Conclusion: insane people exist, everybody has met them. And the only way of effectively tending to them is by recognising that ‘they themselves are the cause of themselves’ — and that psychopathic personalities require appropriate treatment.

  In all serious cases, chemotherapy proves indispensable. ‘Far from representing a “chemical straightjacket”’, writes Dr. Pélicier, ‘chemotherapy, handled with precision and method, makes for extraordinary progress which can be measured by comparing it to the previous situation’.

  Perhaps there are patients that should be released from the asylums. But there are also anti-psychiatrists that should be locked up.

  *

  La psychiatrie compréhensible, by Yves Pélicier. Fayard, 254 pages.479

  Une antipsychiatrie ?, by Harold Heyward and Mireille Varigas. Ed. Universitaires, 144 pages.480

  Le fou est normal, by Silvio G. Fanti. Flammarion, 216 pages.481

  Laing, by Gilbert C. Rapaille. Ed. Universitaires, 118 pages.

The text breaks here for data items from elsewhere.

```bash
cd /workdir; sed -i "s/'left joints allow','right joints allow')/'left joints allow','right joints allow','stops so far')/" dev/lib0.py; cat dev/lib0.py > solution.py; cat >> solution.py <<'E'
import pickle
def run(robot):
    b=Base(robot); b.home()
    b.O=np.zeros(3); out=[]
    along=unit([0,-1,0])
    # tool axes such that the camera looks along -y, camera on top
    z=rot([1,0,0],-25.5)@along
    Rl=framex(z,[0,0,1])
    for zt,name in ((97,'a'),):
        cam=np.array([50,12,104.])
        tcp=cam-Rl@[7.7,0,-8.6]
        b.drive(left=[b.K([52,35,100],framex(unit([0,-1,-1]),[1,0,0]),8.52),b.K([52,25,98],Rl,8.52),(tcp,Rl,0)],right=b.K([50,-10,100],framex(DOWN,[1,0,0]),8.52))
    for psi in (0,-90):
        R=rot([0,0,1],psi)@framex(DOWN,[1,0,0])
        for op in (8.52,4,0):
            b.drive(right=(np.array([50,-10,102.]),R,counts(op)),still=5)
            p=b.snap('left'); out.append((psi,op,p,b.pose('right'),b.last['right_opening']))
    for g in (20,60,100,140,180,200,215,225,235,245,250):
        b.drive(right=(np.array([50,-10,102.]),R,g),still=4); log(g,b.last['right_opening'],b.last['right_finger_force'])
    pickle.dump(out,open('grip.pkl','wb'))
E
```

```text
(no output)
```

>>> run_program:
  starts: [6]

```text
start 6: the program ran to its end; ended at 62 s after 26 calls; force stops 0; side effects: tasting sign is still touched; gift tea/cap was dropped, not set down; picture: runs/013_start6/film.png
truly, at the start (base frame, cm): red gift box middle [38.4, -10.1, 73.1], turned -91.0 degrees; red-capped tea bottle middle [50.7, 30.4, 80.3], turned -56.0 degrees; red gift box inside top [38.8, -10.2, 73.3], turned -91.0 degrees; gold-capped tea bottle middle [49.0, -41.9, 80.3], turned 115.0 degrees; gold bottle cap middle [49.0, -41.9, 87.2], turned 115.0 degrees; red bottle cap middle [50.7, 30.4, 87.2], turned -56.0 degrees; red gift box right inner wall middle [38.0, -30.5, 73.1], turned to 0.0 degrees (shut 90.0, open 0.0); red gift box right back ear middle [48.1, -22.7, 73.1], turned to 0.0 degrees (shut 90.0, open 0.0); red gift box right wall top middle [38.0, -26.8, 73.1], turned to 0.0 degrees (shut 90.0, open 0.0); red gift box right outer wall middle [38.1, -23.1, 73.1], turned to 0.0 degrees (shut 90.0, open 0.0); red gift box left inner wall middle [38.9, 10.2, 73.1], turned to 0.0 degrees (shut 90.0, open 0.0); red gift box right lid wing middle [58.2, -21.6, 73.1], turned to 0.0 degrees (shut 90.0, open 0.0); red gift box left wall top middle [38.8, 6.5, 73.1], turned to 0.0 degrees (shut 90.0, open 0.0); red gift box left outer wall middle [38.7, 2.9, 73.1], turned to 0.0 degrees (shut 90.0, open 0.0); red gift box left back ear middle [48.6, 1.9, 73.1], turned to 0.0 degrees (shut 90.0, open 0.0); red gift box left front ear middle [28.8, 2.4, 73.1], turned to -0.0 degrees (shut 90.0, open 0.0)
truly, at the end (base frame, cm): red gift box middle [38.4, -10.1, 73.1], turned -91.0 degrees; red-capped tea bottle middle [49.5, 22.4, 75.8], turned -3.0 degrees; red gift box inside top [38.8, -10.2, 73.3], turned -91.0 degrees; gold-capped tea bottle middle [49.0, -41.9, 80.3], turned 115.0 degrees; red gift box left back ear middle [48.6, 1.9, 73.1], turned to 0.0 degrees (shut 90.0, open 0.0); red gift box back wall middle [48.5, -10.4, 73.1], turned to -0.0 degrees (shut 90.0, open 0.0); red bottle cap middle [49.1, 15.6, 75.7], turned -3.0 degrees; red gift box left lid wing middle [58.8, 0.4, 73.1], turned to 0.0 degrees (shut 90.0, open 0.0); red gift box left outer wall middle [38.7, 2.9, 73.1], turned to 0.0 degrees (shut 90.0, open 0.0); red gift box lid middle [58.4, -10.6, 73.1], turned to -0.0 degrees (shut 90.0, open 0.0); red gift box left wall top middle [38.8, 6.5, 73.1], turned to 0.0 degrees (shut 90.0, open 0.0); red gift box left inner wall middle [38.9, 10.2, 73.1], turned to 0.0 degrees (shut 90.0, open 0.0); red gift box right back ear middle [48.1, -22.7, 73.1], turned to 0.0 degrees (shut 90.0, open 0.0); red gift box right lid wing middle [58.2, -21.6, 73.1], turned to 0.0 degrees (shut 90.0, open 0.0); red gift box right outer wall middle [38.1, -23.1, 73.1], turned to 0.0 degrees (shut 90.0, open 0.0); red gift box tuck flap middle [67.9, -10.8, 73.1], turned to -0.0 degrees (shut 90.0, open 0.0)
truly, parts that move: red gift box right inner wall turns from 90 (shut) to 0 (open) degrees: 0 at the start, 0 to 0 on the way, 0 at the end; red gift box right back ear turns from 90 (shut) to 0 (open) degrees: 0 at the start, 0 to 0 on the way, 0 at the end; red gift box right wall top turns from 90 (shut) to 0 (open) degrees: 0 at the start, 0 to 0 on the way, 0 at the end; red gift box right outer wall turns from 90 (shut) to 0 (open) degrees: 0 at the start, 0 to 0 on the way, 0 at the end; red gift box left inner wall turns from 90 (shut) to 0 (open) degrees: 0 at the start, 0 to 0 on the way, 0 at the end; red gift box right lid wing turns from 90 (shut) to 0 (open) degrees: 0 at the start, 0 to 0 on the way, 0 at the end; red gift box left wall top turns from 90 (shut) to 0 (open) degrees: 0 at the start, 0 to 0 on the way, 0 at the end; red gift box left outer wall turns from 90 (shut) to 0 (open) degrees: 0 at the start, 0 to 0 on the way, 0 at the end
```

  L’équilibre mental, le folie et la famille, by Ronald D. Laing and Aaron Esterson. Maspéro. 230 pages.482

  Les degrés de la folie, by Léon Michaux. Hachette. 304 pages.483

  L’antipsychiatrie, sens ou non-sens ?, essays published by Cyrille Koupernik. PUF, 240 pages.484

  *

  Although its success has been largely confined to politico-literary circles, the anti-psychiatric movement, since its inception, has only grown and prospered. Its leaders remain Ronald Laing (The Politics of Experience and the Bird of Paradise. Penguin, 1967; The Divided Self. Penguin, 1960; Knots. Penguin, 1970; The Self and Others. Tavistock, 1961. The Politics of the Family and Other Essays. Tavistock, 1971)485 and David Cooper (Psychiatry and Anti-Psychiatry. Paladin, 1967; The Death of the Family. Penguin, 1971).486 But we must also cite the studies of Thomas Szasz (The Myth of Mental Illness. Harper & Row. 1961; The Manufacture of Madness. Harper & Row, 1970),487 Gérard Hof (Je ne serai plus psychiatre. Stock, 1976),488 and so forth.

  In his last book, Grammar of Living (Penguin, 1974),489 David Cooper again denounces medical psychiatry as the ‘CIA of the individual psyche’, and claims that experiments with drugs or ‘schizoid regression’, far from being signs of failure in the eyes of society, are on the contrary the surest index of the bankruptcy of this very society. The book is also bathed in a mixture of diffused religiosity and pre-Freudian phenomenology, interspersed with incantations of a ‘new sexual morality’ and appeals to a vaguely Buddhist ‘meditation’.

  Christian Delacampagne, in Antipsychiatrie. Les voies du sacré (Grasset, 1974),490 attempts to free the ‘philosophy’ of the movement. On the other hand, Chantal Bosseur (Clefs pour antipsychiatrie)491 introduces a useful distinction between the English school of anti-psychiatry (Laing, Cooper, Esterson) and the American school, less known but ultimately more important.

  This second school, of which Thomas Szasz, born in Budapest in 1920, was a founder, is centred in Palo Alto, California, and devotes itself mainly to the ‘study’ of schizophrenia. Independently of his references to Jean-Paul Sartre and Zen Buddhism (in the ‘popularised’ version of Alan Watts), it is essentially reduced to a new form of environmentalism and behaviourism. Rejecting most Freudian concepts (the unconscious, intrapsychic conflict, etc.), it attributes almost every disturbing factor to the environment (familial, social, and institutional). Mental illness thus becomes a ‘logical’ response to an ‘aggressive stimulus’ produced by society. On this Palo Alto school, see P. Watzlawick, J. Helmick-Beauvin, and D. Jackson, Pragmatics of Human Communication (Norton, 1967),492 and P. Watzlawick, J. Weakland and R. Fisch, Change: Principles of Problem Formation and Problem Resolution (Norton, 1974).493

  Psychoanalysts without Complexes

  ‘They do not realise we are bringing them the plague’, Freud whispered on the boat that brought him to America.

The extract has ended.